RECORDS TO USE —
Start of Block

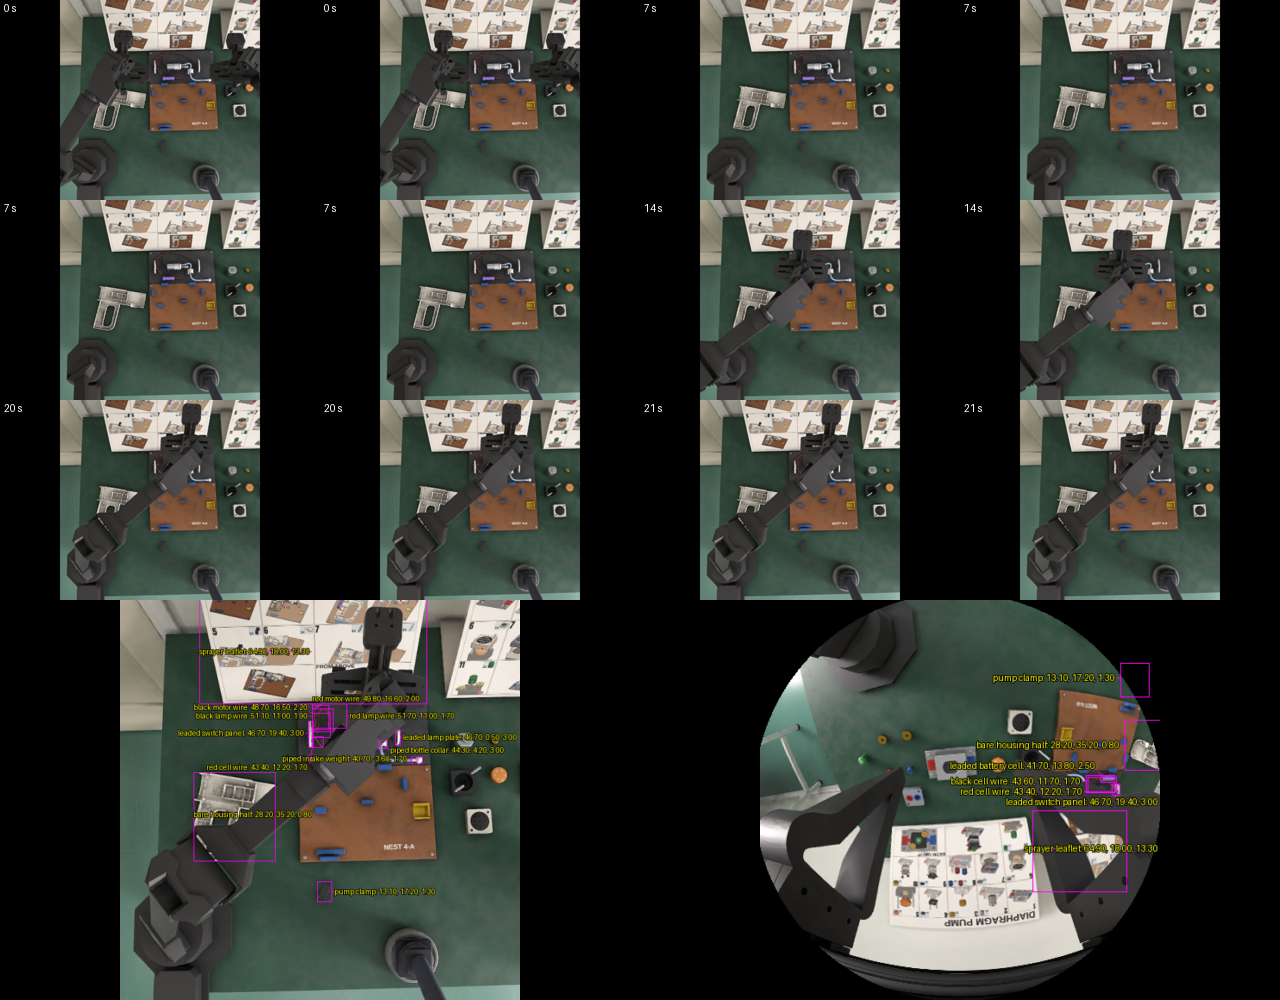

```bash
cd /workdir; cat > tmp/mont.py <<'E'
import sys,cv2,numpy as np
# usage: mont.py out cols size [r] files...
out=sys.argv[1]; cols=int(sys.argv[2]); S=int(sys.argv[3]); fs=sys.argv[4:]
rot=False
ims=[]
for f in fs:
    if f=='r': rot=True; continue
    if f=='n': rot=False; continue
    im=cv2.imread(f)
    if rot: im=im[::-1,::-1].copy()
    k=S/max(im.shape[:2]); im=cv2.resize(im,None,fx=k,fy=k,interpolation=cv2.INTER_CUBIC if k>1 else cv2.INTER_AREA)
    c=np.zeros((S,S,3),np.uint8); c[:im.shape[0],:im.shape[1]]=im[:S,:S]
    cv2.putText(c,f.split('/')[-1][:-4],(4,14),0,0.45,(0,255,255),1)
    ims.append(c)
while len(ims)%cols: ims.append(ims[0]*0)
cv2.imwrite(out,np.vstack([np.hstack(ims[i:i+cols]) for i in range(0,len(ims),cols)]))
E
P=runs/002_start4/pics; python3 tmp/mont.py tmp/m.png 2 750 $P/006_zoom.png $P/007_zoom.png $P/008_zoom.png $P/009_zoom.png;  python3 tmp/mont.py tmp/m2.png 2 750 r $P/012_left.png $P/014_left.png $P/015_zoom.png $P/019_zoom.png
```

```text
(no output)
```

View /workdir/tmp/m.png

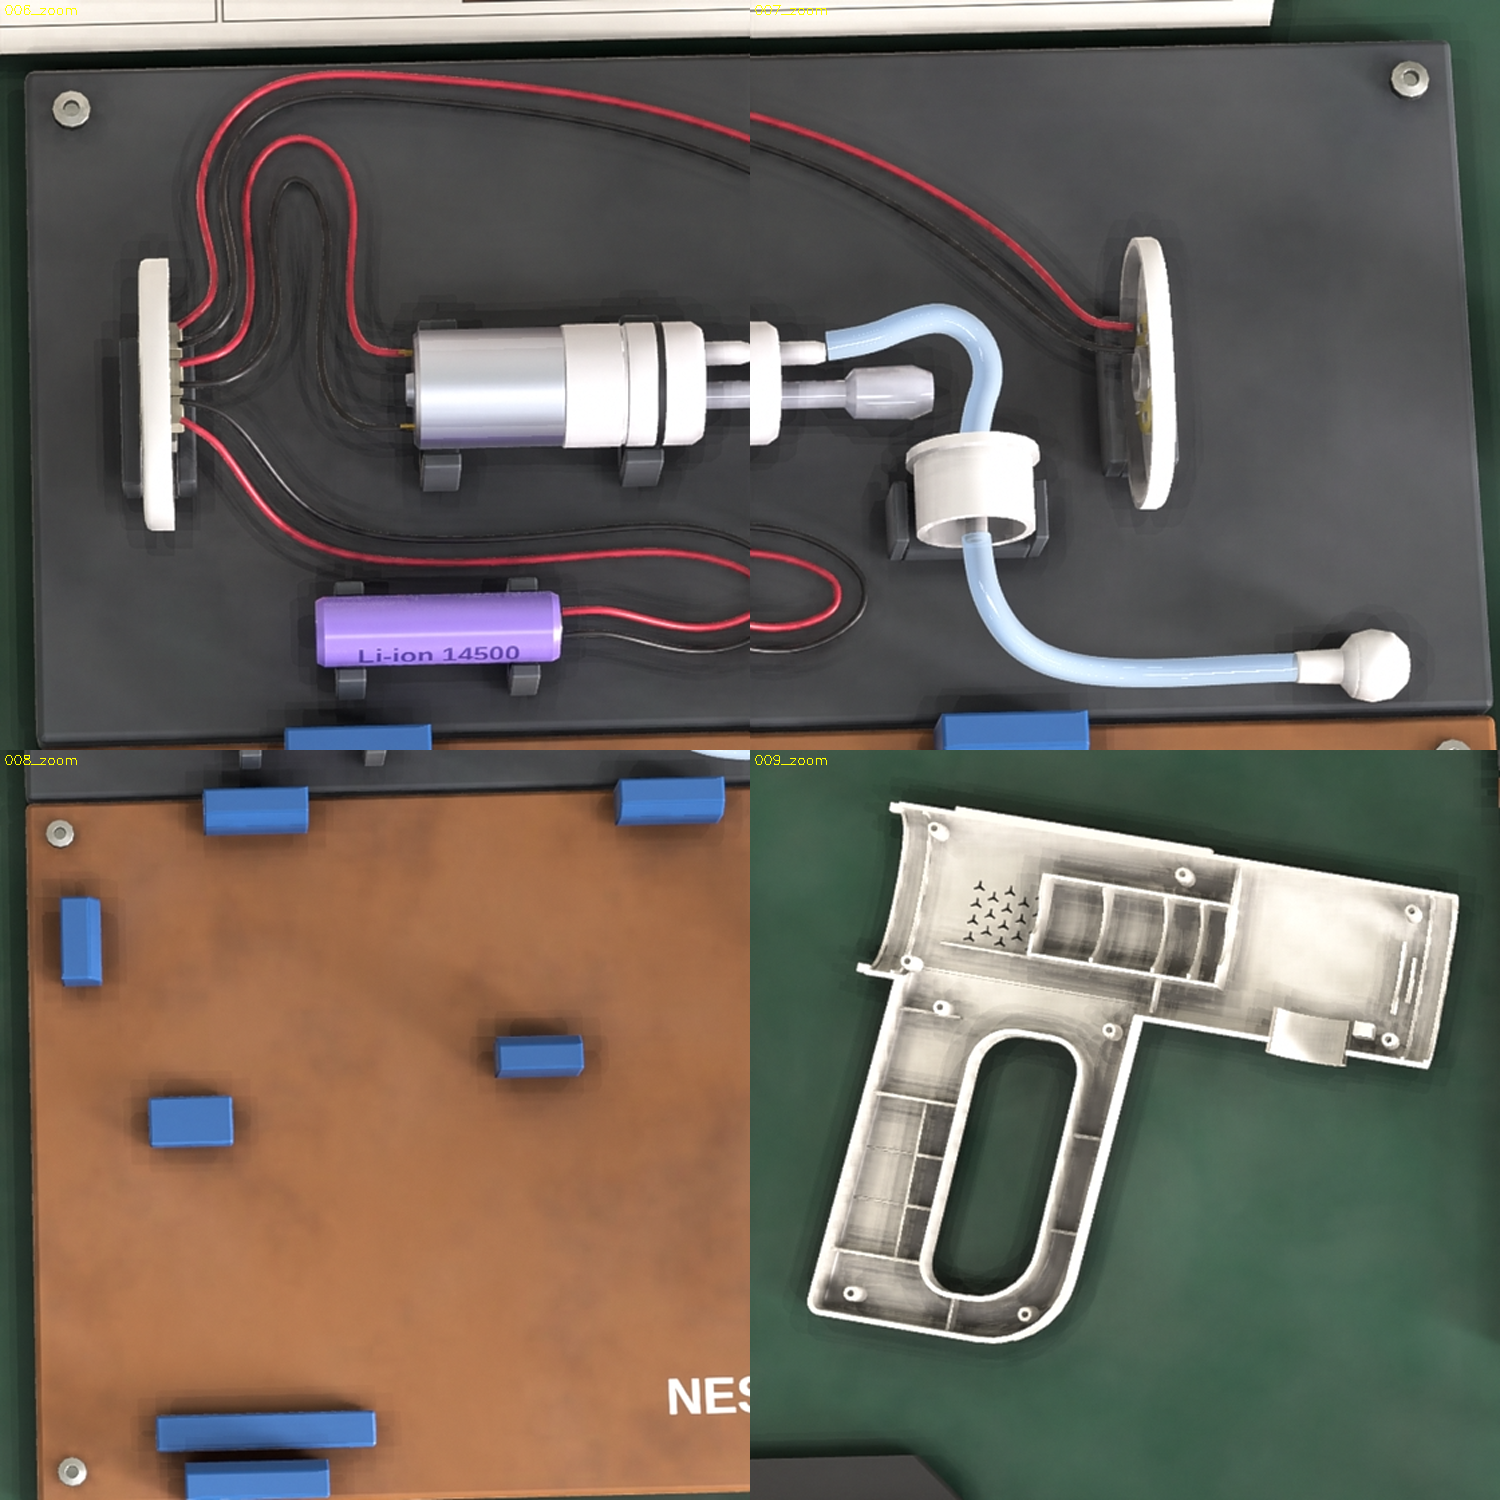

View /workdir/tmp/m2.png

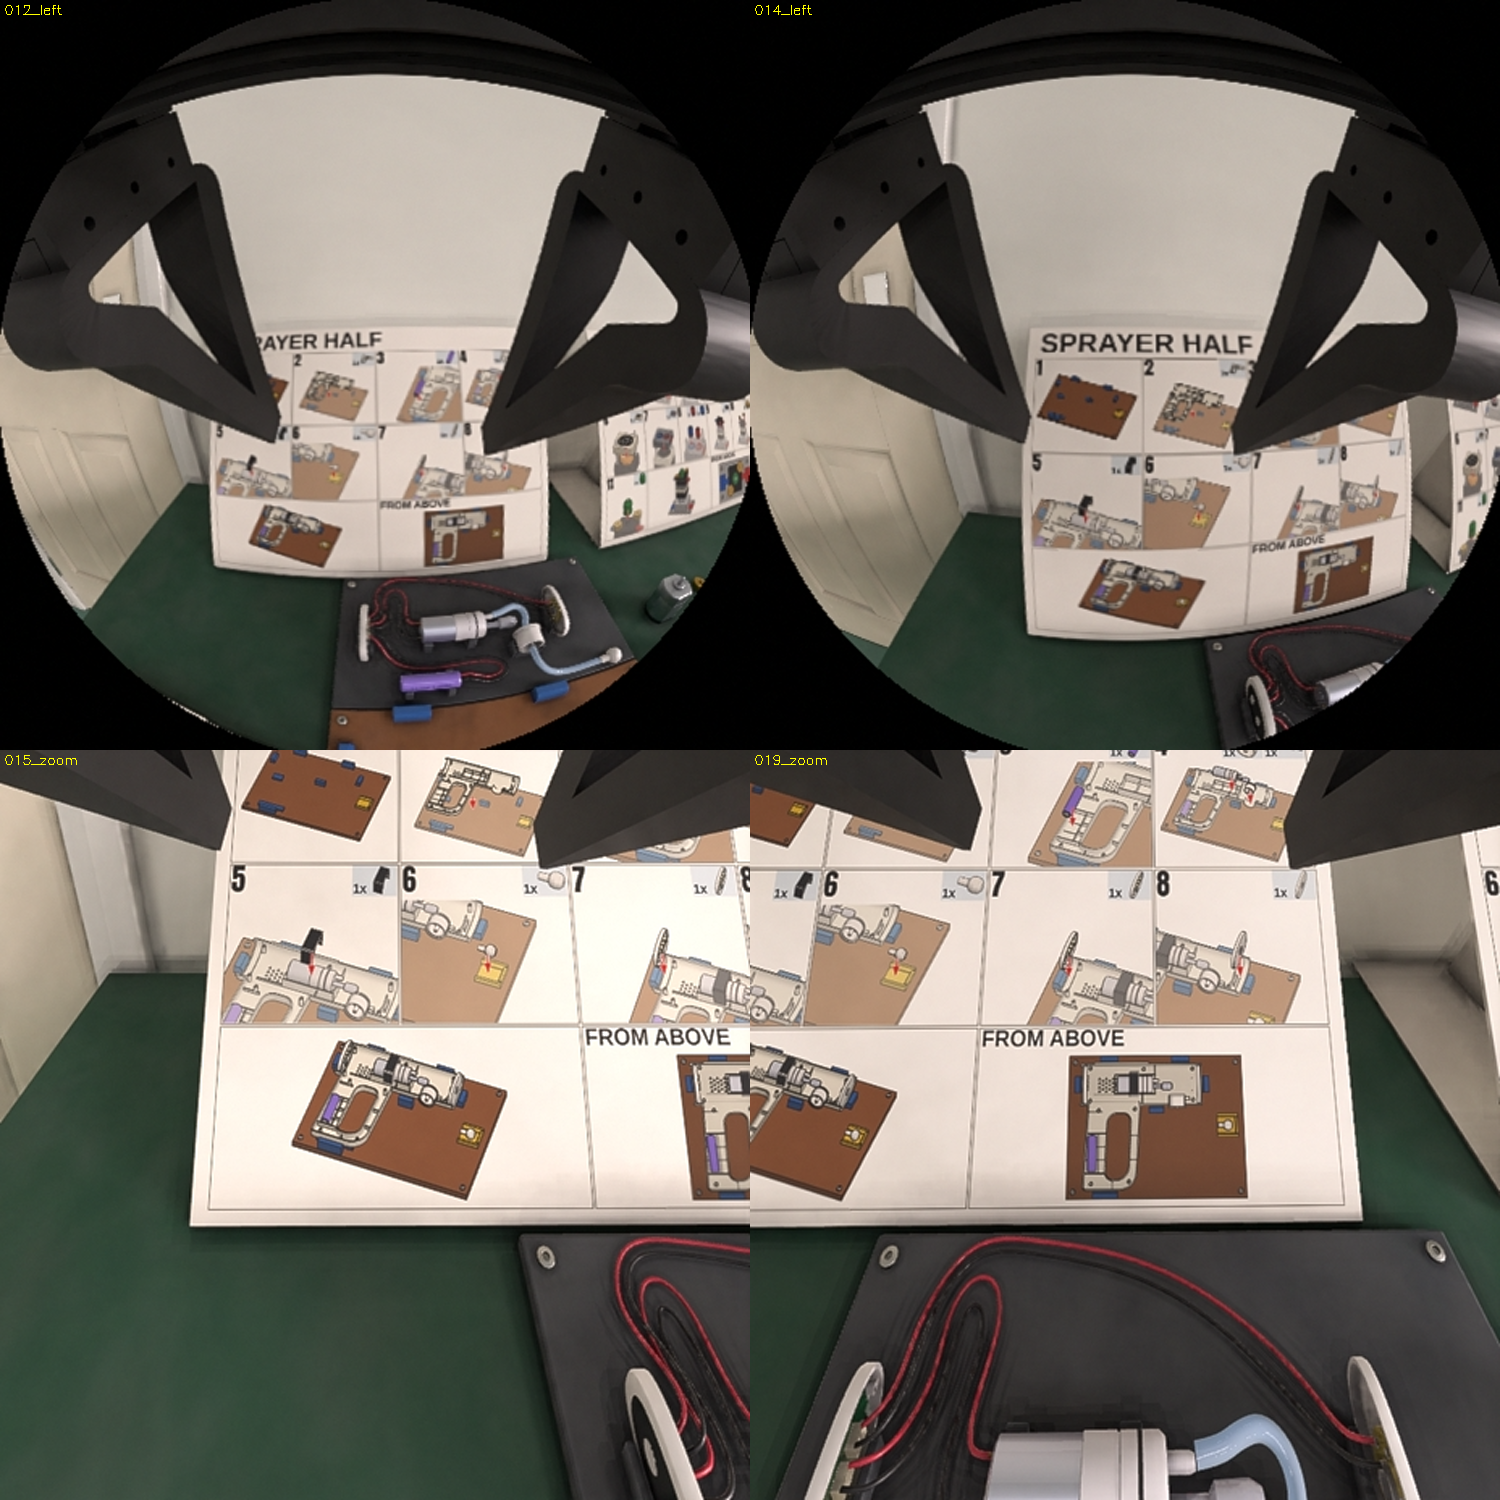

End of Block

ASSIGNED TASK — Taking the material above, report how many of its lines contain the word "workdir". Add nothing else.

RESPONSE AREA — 3